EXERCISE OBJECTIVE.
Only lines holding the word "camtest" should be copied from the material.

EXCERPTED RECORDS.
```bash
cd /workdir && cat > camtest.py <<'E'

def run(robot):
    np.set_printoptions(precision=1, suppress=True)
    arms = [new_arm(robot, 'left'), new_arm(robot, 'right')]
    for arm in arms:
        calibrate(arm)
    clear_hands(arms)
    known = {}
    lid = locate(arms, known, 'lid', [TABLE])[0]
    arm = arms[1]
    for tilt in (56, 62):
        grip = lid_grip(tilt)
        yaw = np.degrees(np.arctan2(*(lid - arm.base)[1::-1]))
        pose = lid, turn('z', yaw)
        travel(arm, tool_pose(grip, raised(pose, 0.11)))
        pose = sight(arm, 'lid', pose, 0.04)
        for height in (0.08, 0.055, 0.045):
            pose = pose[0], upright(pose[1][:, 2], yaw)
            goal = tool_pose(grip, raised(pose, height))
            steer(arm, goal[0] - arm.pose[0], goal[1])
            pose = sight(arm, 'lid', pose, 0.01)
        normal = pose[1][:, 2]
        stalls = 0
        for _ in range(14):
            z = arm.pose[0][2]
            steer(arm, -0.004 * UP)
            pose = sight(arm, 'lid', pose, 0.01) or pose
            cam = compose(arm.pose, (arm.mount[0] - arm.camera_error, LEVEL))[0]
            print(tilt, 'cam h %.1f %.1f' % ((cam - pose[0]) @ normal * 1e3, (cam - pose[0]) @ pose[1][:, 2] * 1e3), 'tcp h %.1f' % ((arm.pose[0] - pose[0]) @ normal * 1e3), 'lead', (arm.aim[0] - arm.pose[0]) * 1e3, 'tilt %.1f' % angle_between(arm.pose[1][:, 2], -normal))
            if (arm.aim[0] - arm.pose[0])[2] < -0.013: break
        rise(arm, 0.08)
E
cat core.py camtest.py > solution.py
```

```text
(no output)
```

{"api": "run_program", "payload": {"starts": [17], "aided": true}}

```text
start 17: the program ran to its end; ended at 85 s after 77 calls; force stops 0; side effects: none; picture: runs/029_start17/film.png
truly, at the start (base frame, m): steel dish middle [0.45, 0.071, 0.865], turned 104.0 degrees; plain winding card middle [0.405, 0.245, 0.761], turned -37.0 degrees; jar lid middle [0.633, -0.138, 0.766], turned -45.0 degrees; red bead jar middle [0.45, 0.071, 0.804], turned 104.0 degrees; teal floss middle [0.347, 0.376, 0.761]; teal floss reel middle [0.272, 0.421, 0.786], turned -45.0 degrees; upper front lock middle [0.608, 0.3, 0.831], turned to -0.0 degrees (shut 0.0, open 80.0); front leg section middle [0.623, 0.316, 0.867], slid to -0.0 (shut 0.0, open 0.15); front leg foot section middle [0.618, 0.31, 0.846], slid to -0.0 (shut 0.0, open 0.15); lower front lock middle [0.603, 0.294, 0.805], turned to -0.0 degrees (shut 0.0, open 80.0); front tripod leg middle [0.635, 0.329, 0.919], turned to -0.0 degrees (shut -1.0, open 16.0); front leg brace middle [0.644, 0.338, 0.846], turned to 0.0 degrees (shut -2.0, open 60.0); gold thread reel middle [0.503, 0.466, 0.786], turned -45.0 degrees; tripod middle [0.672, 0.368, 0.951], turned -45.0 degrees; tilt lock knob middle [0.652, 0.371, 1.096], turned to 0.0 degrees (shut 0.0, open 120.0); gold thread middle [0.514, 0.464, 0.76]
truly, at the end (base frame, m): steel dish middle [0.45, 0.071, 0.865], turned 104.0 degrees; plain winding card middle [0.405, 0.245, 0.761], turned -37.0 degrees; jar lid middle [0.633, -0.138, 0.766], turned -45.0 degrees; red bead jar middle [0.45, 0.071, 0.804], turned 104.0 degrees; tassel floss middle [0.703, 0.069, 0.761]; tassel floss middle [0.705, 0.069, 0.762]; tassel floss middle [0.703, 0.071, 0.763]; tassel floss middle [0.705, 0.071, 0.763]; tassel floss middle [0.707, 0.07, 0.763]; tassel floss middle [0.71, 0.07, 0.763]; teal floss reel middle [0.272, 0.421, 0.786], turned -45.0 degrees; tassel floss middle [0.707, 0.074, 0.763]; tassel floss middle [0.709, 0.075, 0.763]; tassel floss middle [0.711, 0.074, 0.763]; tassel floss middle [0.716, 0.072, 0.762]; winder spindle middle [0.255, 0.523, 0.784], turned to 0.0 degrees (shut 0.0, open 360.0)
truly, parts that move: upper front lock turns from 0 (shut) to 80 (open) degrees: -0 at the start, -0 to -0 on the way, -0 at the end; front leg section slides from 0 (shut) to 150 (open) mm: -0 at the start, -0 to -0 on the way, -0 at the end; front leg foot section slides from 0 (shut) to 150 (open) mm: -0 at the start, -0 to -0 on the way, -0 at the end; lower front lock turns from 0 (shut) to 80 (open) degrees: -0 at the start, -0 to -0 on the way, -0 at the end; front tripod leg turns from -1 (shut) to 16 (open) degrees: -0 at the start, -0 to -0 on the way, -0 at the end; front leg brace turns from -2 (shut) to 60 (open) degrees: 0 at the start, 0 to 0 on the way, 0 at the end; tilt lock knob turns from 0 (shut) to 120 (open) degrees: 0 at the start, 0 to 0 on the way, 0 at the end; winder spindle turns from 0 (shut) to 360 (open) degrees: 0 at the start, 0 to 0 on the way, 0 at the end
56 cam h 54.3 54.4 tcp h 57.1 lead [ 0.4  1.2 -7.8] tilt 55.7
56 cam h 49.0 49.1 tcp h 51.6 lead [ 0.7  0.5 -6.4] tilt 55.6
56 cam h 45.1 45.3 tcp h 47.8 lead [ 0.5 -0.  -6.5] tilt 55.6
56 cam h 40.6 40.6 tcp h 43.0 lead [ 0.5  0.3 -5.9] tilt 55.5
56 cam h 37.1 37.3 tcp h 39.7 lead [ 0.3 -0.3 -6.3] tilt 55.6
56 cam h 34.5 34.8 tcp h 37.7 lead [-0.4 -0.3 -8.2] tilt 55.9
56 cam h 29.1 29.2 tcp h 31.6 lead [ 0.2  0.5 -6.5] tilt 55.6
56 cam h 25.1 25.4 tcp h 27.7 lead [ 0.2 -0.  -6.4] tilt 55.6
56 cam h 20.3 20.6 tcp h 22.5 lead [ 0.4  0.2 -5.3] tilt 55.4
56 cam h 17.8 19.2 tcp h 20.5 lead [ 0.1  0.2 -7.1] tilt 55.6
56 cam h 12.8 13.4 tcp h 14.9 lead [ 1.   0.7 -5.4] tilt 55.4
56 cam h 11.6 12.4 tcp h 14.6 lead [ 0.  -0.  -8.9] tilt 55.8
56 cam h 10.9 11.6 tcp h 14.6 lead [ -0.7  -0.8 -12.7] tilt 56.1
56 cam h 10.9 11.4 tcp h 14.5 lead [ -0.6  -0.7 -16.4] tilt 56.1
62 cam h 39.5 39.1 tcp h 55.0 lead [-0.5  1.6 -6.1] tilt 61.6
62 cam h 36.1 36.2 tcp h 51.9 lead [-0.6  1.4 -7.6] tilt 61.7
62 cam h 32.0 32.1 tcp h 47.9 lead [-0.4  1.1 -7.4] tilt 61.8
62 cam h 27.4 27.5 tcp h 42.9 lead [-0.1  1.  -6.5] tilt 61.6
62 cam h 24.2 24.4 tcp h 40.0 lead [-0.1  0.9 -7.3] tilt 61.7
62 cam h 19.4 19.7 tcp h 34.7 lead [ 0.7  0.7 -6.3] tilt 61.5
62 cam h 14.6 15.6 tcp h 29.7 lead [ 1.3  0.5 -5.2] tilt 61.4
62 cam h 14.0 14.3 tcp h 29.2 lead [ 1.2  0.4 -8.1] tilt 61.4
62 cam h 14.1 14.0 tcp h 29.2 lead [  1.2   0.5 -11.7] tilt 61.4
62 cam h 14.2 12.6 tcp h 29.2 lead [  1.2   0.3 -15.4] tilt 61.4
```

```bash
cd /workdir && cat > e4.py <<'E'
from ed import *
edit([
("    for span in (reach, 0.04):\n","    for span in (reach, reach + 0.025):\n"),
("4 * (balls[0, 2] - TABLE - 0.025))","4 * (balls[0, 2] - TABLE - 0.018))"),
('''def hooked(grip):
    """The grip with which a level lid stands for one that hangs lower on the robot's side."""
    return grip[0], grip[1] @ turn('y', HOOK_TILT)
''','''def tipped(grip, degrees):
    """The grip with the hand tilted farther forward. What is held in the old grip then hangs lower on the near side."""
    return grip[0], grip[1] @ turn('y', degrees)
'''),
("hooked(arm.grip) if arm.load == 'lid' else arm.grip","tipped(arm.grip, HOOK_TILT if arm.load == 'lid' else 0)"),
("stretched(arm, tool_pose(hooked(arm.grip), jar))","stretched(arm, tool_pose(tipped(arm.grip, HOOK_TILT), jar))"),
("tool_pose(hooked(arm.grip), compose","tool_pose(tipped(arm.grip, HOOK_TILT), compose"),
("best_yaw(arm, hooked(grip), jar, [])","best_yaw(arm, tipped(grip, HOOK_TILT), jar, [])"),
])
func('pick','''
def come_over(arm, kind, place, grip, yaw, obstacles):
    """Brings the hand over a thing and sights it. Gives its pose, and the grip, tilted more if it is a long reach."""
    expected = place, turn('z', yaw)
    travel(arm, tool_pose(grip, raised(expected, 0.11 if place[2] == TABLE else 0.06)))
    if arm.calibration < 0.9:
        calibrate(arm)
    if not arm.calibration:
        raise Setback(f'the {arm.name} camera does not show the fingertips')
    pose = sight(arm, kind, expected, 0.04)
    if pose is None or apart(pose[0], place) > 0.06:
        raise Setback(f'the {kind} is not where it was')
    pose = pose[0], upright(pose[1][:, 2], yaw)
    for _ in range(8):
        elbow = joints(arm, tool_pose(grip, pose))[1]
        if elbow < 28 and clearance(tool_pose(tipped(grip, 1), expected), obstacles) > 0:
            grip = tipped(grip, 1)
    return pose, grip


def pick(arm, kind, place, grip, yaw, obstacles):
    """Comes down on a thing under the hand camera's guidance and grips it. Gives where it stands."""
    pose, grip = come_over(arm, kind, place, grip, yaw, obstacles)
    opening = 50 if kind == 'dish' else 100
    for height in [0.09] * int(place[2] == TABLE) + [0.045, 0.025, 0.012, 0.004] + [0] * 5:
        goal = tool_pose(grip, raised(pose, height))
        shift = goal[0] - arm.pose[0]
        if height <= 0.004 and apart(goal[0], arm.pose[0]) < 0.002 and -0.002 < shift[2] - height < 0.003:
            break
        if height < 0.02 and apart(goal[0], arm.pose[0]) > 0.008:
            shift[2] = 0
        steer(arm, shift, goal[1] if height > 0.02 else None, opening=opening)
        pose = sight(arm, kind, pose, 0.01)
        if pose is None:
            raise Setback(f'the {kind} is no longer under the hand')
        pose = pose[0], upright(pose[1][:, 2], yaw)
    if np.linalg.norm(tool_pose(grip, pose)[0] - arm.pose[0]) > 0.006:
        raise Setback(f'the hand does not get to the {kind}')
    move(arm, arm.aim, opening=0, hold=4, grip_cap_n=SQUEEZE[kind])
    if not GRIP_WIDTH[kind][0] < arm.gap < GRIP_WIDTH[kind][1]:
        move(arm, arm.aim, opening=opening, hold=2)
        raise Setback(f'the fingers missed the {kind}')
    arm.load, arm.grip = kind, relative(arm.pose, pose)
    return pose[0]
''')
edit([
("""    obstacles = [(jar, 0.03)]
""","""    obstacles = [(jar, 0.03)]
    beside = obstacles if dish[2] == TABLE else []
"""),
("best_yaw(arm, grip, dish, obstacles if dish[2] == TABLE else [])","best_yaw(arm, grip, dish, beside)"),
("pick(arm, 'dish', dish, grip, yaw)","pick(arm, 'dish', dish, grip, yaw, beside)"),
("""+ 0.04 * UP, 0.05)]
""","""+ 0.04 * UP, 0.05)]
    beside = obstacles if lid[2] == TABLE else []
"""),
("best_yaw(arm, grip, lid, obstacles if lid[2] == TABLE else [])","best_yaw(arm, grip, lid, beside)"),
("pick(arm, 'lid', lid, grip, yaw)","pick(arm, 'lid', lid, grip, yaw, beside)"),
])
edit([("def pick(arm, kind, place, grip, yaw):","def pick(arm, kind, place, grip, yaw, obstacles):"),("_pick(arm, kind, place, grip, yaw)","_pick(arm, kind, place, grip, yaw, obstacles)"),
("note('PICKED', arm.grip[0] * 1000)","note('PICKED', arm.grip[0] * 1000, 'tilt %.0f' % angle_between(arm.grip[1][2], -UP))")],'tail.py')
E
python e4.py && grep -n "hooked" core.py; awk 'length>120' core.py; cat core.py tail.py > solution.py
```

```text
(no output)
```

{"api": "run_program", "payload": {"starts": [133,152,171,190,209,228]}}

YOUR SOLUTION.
cd /workdir && cat > camtest.py <<'E'
cat core.py camtest.py > solution.py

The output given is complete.